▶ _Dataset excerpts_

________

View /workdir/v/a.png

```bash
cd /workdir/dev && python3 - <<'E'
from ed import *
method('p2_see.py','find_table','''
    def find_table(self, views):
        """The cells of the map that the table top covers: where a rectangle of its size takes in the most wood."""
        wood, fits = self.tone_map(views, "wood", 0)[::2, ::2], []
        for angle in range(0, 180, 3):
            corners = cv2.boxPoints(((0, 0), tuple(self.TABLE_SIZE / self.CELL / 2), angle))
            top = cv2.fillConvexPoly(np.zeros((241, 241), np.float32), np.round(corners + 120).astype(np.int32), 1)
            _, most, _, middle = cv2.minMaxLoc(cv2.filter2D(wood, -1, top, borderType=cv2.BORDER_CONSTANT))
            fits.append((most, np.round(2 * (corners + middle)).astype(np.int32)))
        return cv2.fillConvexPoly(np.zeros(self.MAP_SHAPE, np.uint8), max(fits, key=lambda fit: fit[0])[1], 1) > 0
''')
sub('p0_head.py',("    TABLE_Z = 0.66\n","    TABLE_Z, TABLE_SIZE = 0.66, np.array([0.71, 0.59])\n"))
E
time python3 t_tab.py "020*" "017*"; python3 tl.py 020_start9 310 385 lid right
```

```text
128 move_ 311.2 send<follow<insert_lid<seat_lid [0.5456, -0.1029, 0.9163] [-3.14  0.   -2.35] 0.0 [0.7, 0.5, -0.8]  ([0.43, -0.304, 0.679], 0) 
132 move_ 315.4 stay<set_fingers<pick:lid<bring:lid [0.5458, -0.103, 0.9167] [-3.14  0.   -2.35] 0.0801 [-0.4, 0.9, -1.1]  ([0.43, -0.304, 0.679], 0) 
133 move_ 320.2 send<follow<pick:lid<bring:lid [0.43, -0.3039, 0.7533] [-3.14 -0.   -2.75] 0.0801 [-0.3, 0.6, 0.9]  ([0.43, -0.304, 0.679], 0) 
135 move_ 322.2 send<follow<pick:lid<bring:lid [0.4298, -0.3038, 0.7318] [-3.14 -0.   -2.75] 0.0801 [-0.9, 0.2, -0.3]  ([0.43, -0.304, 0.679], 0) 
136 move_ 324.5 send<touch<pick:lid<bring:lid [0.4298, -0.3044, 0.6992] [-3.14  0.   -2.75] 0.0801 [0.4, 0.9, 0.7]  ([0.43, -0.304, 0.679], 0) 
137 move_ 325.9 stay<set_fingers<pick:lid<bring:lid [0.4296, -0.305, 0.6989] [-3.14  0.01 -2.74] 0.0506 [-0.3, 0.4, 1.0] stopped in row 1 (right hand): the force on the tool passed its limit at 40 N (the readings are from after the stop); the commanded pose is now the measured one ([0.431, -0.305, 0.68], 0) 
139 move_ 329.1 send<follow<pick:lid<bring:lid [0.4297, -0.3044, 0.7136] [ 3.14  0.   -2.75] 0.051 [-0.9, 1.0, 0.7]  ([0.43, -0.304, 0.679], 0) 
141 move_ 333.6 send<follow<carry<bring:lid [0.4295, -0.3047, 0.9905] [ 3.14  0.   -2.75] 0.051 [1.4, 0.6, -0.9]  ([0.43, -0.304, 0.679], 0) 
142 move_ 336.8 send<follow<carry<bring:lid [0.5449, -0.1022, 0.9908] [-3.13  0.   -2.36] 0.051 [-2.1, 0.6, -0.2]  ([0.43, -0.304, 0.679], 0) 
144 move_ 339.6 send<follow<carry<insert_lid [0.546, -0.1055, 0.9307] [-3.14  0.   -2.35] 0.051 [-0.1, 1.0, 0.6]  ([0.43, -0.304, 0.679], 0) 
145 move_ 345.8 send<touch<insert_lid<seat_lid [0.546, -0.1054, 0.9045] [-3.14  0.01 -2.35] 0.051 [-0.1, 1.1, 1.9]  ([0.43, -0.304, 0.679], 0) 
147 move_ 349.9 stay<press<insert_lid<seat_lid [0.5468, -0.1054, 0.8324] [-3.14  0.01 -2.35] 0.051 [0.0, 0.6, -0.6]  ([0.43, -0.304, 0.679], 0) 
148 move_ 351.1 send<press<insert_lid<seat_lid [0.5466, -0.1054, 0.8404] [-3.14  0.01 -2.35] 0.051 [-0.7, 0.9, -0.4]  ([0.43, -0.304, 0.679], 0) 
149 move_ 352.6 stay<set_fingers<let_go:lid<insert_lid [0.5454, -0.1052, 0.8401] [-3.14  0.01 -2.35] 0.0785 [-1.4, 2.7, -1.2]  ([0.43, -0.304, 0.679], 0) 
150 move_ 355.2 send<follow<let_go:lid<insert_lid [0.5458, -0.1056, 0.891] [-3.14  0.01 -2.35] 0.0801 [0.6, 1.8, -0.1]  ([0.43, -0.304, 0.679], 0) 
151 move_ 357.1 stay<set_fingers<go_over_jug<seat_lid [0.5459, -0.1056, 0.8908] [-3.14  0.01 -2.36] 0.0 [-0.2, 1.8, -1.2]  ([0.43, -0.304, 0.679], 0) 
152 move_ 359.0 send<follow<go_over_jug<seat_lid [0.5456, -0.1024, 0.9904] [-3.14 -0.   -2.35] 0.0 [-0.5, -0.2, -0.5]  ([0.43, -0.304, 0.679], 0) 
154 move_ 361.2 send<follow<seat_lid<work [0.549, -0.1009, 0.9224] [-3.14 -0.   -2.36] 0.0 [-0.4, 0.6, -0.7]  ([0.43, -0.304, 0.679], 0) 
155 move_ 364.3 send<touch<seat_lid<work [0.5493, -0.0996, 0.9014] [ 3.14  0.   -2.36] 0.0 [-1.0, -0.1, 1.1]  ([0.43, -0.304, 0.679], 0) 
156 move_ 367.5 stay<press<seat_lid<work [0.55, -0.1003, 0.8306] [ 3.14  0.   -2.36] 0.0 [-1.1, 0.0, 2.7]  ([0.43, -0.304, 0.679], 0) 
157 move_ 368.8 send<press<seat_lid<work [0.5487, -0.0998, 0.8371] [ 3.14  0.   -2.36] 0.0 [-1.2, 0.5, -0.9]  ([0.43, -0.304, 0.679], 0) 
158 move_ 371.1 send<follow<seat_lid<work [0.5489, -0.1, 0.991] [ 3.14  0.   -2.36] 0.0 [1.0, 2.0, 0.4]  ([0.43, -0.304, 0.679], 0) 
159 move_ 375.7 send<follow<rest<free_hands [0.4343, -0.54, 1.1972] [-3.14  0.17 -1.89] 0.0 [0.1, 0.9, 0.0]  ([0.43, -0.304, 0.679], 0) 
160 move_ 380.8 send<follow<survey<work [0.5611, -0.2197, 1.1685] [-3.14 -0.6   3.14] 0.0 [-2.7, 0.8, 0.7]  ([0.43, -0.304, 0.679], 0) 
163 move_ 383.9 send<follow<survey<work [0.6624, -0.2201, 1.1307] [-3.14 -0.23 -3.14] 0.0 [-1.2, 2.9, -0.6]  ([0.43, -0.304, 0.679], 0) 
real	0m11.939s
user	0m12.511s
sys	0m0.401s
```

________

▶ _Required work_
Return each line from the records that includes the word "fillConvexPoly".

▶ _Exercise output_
            top = cv2.fillConvexPoly(np.zeros((241, 241), np.float32), np.round(corners + 120).astype(np.int32), 1)
        return cv2.fillConvexPoly(np.zeros(self.MAP_SHAPE, np.uint8), max(fits, key=lambda fit: fit[0])[1], 1) > 0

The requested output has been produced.